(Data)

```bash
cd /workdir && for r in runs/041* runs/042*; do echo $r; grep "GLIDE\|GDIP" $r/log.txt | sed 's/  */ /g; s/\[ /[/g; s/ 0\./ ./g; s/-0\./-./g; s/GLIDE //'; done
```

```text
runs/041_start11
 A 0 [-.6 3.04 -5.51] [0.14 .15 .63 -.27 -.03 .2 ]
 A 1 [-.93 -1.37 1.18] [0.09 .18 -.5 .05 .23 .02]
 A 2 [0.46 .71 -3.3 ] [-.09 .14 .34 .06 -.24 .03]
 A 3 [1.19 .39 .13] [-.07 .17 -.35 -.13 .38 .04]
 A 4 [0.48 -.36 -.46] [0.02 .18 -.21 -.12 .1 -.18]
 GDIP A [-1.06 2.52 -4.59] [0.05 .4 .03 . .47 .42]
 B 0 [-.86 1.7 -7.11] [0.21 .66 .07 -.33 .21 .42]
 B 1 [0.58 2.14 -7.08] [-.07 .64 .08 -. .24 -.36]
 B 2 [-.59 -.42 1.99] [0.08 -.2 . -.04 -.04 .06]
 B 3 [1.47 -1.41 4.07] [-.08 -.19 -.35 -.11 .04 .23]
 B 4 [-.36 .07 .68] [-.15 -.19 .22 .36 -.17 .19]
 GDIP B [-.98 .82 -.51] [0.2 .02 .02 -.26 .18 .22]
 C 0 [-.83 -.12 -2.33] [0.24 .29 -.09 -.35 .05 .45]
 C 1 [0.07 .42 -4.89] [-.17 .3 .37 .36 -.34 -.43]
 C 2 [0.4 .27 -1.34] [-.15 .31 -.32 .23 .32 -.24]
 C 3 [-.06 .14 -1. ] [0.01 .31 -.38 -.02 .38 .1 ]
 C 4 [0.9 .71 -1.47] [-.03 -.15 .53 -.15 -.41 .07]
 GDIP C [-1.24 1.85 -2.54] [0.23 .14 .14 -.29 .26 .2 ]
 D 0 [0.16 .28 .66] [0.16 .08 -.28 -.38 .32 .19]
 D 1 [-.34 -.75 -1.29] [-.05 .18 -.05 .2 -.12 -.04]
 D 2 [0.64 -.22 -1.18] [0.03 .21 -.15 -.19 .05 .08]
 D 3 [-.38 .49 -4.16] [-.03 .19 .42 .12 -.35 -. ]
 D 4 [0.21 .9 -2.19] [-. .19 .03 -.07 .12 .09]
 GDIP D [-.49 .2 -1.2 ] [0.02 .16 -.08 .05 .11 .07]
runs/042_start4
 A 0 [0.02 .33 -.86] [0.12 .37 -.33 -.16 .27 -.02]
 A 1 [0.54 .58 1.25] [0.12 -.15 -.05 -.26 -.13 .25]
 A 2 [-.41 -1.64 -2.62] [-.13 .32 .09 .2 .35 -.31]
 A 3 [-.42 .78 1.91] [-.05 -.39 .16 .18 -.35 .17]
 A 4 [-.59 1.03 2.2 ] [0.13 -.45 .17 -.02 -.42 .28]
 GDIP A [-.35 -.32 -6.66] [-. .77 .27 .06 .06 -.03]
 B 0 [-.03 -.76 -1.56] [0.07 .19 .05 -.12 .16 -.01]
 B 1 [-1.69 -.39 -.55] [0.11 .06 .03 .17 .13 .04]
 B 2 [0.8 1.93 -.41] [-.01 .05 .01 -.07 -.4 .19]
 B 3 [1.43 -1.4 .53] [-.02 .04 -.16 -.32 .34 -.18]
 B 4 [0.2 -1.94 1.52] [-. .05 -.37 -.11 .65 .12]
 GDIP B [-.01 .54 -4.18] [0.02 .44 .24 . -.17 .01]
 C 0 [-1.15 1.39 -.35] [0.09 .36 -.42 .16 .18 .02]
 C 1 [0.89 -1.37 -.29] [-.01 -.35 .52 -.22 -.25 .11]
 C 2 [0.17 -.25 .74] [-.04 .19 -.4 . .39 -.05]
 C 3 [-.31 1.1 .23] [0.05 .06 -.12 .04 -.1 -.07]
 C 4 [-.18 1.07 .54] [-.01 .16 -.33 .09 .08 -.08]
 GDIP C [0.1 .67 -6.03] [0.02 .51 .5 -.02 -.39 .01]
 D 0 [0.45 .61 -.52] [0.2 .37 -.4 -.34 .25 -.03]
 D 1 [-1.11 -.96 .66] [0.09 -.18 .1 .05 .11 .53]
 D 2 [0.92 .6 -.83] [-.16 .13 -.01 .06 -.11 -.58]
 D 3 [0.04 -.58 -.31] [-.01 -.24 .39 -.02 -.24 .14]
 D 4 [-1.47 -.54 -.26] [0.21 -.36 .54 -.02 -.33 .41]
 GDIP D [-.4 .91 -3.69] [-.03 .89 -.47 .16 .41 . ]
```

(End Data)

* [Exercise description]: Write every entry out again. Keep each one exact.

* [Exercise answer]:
```bash
cd /workdir && for r in runs/041* runs/042*; do echo $r; grep "GLIDE\|GDIP" $r/log.txt | sed 's/  */ /g; s/\[ /[/g; s/ 0\./ ./g; s/-0\./-./g; s/GLIDE //'; done
```

```text
runs/041_start11
 A 0 [-.6 3.04 -5.51] [0.14 .15 .63 -.27 -.03 .2 ]
 A 1 [-.93 -1.37 1.18] [0.09 .18 -.5 .05 .23 .02]
 A 2 [0.46 .71 -3.3 ] [-.09 .14 .34 .06 -.24 .03]
 A 3 [1.19 .39 .13] [-.07 .17 -.35 -.13 .38 .04]
 A 4 [0.48 -.36 -.46] [0.02 .18 -.21 -.12 .1 -.18]
 GDIP A [-1.06 2.52 -4.59] [0.05 .4 .03 . .47 .42]
 B 0 [-.86 1.7 -7.11] [0.21 .66 .07 -.33 .21 .42]
 B 1 [0.58 2.14 -7.08] [-.07 .64 .08 -. .24 -.36]
 B 2 [-.59 -.42 1.99] [0.08 -.2 . -.04 -.04 .06]
 B 3 [1.47 -1.41 4.07] [-.08 -.19 -.35 -.11 .04 .23]
 B 4 [-.36 .07 .68] [-.15 -.19 .22 .36 -.17 .19]
 GDIP B [-.98 .82 -.51] [0.2 .02 .02 -.26 .18 .22]
 C 0 [-.83 -.12 -2.33] [0.24 .29 -.09 -.35 .05 .45]
 C 1 [0.07 .42 -4.89] [-.17 .3 .37 .36 -.34 -.43]
 C 2 [0.4 .27 -1.34] [-.15 .31 -.32 .23 .32 -.24]
 C 3 [-.06 .14 -1. ] [0.01 .31 -.38 -.02 .38 .1 ]
 C 4 [0.9 .71 -1.47] [-.03 -.15 .53 -.15 -.41 .07]
 GDIP C [-1.24 1.85 -2.54] [0.23 .14 .14 -.29 .26 .2 ]
 D 0 [0.16 .28 .66] [0.16 .08 -.28 -.38 .32 .19]
 D 1 [-.34 -.75 -1.29] [-.05 .18 -.05 .2 -.12 -.04]
 D 2 [0.64 -.22 -1.18] [0.03 .21 -.15 -.19 .05 .08]
 D 3 [-.38 .49 -4.16] [-.03 .19 .42 .12 -.35 -. ]
 D 4 [0.21 .9 -2.19] [-. .19 .03 -.07 .12 .09]
 GDIP D [-.49 .2 -1.2 ] [0.02 .16 -.08 .05 .11 .07]
runs/042_start4
 A 0 [0.02 .33 -.86] [0.12 .37 -.33 -.16 .27 -.02]
 A 1 [0.54 .58 1.25] [0.12 -.15 -.05 -.26 -.13 .25]
 A 2 [-.41 -1.64 -2.62] [-.13 .32 .09 .2 .35 -.31]
 A 3 [-.42 .78 1.91] [-.05 -.39 .16 .18 -.35 .17]
 A 4 [-.59 1.03 2.2 ] [0.13 -.45 .17 -.02 -.42 .28]
 GDIP A [-.35 -.32 -6.66] [-. .77 .27 .06 .06 -.03]
 B 0 [-.03 -.76 -1.56] [0.07 .19 .05 -.12 .16 -.01]
 B 1 [-1.69 -.39 -.55] [0.11 .06 .03 .17 .13 .04]
 B 2 [0.8 1.93 -.41] [-.01 .05 .01 -.07 -.4 .19]
 B 3 [1.43 -1.4 .53] [-.02 .04 -.16 -.32 .34 -.18]
 B 4 [0.2 -1.94 1.52] [-. .05 -.37 -.11 .65 .12]
 GDIP B [-.01 .54 -4.18] [0.02 .44 .24 . -.17 .01]
 C 0 [-1.15 1.39 -.35] [0.09 .36 -.42 .16 .18 .02]
 C 1 [0.89 -1.37 -.29] [-.01 -.35 .52 -.22 -.25 .11]
 C 2 [0.17 -.25 .74] [-.04 .19 -.4 . .39 -.05]
 C 3 [-.31 1.1 .23] [0.05 .06 -.12 .04 -.1 -.07]
 C 4 [-.18 1.07 .54] [-.01 .16 -.33 .09 .08 -.08]
 GDIP C [0.1 .67 -6.03] [0.02 .51 .5 -.02 -.39 .01]
 D 0 [0.45 .61 -.52] [0.2 .37 -.4 -.34 .25 -.03]
 D 1 [-1.11 -.96 .66] [0.09 -.18 .1 .05 .11 .53]
 D 2 [0.92 .6 -.83] [-.16 .13 -.01 .06 -.11 -.58]
 D 3 [0.04 -.58 -.31] [-.01 -.24 .39 -.02 -.24 .14]
 D 4 [-1.47 -.54 -.26] [0.21 -.36 .54 -.02 -.33 .41]
 GDIP D [-.4 .91 -3.69] [-.03 .89 -.47 .16 .41 . ]
```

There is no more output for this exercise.